Washington evacuated its embassy staff yesterday, with Secretary of State John Kerry warning the mission had faced a "real risk" from fierce fighting between armed groups for control of Tripoli's airport.
Another 38 people, mostly soldiers, were killed in 24 hours of fighting between the army and Islamists in the eastern city of Benghazi, military and medical officials said today, a further sign of the chaos plaguing the North African nation.
The attackers are battling to flush out fellow former rebels from the hill town of Zintan, southwest of Tripoli, who have controlled the airport for the past three years.
The health ministry said today that the violence had killed 97 people, a toll based on casualty reports from eight public hospitals in the city and its suburbs.
More than 400 people were wounded.
Egypt's foreign ministry said a rocket hit a house in Tripoli yesterday, killing 23 people, including several Egyptians.
"There are 23 people dead after a Grad rocket fell on a house in Tripoli. Some of them are Egyptians, but we don't know how many," ministry spokesman Badr Abdelatty told AFP.
Cairo called on "all Egyptian nationals in Tripoli and Benghazi to immediately leave and save themselves from this chaotic internal fighting".

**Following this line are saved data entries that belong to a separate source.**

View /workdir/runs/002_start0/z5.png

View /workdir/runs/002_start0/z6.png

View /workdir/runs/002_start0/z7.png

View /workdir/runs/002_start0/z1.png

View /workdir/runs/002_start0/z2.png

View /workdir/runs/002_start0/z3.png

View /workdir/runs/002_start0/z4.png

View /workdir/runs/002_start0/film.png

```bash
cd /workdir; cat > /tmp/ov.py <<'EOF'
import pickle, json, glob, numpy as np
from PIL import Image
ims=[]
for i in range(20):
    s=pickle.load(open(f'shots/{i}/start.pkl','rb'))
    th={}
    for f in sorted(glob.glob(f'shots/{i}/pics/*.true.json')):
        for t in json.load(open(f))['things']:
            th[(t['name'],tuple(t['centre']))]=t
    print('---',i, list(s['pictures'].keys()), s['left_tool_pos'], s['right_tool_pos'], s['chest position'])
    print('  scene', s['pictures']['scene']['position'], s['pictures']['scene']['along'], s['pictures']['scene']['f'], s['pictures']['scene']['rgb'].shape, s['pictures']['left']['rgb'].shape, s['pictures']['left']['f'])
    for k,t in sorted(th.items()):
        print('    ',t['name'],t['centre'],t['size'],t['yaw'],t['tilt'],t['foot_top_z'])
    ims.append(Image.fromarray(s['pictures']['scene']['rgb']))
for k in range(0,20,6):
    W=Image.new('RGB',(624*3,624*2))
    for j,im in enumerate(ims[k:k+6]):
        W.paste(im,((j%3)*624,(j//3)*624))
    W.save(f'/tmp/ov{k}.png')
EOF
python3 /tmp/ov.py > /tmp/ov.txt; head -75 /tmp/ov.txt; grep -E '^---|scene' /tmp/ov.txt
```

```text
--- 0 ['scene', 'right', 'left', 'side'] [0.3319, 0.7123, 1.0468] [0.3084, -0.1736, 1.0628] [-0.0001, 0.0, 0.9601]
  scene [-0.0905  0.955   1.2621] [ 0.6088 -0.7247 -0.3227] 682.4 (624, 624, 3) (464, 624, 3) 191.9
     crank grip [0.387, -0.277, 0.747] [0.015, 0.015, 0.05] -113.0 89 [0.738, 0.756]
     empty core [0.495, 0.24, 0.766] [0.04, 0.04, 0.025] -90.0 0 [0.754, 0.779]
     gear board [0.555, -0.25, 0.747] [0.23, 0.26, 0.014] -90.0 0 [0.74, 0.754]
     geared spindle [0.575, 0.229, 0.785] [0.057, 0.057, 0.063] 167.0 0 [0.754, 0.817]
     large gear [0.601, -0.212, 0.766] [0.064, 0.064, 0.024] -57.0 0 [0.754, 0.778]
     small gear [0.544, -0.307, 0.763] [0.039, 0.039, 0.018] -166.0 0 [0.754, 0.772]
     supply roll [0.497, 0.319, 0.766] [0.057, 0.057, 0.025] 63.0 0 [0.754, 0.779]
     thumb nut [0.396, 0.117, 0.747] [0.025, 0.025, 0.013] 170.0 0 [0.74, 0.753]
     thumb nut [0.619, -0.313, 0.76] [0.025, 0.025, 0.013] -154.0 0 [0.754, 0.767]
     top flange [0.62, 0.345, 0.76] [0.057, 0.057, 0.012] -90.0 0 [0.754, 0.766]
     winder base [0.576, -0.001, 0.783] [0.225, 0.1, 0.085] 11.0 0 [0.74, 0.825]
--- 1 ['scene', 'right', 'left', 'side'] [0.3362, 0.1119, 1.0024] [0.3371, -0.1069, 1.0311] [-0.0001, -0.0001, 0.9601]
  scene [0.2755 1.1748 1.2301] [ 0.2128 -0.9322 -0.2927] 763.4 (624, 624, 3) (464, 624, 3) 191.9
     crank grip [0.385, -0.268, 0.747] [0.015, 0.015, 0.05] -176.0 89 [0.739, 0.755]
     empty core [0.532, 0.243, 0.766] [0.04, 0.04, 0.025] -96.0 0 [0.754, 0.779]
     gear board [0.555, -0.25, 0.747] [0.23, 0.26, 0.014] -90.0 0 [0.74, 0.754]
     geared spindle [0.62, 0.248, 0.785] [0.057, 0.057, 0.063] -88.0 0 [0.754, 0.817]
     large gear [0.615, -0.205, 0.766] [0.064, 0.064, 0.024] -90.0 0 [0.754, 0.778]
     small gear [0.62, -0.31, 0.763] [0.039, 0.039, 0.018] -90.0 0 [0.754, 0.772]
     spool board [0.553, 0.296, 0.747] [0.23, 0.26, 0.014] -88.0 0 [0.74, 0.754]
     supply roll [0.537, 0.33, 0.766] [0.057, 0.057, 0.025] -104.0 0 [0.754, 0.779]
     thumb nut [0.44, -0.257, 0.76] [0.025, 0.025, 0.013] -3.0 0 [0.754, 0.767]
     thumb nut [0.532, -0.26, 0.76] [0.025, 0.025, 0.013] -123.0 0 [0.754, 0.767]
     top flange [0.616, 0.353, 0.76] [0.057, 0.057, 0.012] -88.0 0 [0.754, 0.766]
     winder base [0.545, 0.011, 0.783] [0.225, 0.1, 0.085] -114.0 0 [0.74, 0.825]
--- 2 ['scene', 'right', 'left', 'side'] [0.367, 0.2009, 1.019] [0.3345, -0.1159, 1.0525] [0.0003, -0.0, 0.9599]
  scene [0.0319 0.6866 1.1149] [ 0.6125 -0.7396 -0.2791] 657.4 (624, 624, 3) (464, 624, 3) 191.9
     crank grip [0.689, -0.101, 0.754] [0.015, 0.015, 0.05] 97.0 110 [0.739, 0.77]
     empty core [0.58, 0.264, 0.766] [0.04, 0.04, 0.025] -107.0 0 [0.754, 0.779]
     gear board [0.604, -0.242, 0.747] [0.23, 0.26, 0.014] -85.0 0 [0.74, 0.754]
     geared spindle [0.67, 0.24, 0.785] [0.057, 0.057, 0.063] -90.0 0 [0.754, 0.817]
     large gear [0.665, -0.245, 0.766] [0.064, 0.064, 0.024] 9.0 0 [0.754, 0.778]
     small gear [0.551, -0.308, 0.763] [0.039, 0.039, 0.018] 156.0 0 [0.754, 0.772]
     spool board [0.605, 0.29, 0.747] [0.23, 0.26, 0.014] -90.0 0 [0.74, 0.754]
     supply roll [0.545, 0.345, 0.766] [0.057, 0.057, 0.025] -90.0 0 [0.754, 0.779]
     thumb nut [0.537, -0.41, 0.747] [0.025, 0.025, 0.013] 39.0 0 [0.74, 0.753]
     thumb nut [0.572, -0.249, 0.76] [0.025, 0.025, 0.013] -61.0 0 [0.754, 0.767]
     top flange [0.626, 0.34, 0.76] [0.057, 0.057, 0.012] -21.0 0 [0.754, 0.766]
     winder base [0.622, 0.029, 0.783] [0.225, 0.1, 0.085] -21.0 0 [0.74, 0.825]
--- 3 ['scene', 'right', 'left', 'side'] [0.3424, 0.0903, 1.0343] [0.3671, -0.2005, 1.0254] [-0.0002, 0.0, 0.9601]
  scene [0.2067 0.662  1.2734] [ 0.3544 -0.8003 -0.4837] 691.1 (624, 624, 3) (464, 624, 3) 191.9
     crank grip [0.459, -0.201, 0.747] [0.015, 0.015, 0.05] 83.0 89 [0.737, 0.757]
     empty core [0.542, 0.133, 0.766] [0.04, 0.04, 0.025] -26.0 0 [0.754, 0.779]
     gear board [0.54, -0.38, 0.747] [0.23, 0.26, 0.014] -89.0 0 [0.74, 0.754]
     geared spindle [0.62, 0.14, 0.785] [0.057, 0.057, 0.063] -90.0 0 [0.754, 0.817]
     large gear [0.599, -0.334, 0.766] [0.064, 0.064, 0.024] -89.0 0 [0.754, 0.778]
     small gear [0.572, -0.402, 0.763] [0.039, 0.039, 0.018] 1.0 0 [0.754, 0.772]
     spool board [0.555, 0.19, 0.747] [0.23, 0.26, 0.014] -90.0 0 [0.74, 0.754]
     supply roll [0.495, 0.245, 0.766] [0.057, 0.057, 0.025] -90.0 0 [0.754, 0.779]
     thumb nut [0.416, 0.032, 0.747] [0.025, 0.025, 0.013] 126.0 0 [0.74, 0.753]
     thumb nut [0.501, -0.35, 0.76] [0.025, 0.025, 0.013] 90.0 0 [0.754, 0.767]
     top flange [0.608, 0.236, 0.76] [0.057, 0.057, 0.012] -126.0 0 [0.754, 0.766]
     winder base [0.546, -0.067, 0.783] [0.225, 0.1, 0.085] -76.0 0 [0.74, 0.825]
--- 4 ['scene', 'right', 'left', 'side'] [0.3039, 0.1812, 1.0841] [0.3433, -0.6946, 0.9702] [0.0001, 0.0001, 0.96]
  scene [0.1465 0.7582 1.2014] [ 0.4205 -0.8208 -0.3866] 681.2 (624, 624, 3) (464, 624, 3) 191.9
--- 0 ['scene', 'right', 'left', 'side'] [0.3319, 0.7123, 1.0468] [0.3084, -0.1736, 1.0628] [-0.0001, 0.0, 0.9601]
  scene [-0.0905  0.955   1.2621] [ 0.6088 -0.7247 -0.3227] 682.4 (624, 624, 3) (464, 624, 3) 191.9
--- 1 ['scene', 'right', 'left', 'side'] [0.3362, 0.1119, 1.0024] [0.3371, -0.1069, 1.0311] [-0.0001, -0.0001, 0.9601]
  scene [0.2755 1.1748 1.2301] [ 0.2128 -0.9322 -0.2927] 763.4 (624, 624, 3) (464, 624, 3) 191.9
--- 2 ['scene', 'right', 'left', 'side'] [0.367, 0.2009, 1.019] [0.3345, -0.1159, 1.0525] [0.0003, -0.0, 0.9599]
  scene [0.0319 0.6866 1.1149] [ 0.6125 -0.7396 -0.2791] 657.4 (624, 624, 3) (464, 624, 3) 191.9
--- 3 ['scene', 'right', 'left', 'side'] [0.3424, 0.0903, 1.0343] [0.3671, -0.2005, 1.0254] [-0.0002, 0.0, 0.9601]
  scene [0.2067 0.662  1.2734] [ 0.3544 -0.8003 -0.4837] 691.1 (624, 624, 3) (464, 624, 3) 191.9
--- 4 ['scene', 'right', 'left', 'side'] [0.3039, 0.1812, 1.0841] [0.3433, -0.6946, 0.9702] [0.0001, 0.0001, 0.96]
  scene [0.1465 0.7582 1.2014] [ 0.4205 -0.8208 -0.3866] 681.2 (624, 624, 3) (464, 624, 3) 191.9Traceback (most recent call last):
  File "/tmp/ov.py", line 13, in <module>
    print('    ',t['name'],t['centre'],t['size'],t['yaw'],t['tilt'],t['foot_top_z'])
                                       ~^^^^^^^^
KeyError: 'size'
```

The foreign ministry statement said they should seek "safer areas in Libya or head to the Libya-Tunisia border".
Also today, a British embassy convoy was fired on in a suspected attempted carjacking in western Tripoli. There were no casualties, a spokesman for London's mission in Libya said.
"Shots were fired at our vehicles but they managed to drive on and leave the area," Bob Phillipson said.
The violence prompted Berlin and London to join Washington in urging their citizens to leave the country as soon as possible, after the US pulled out its diplomatic staff under air cover yesterday.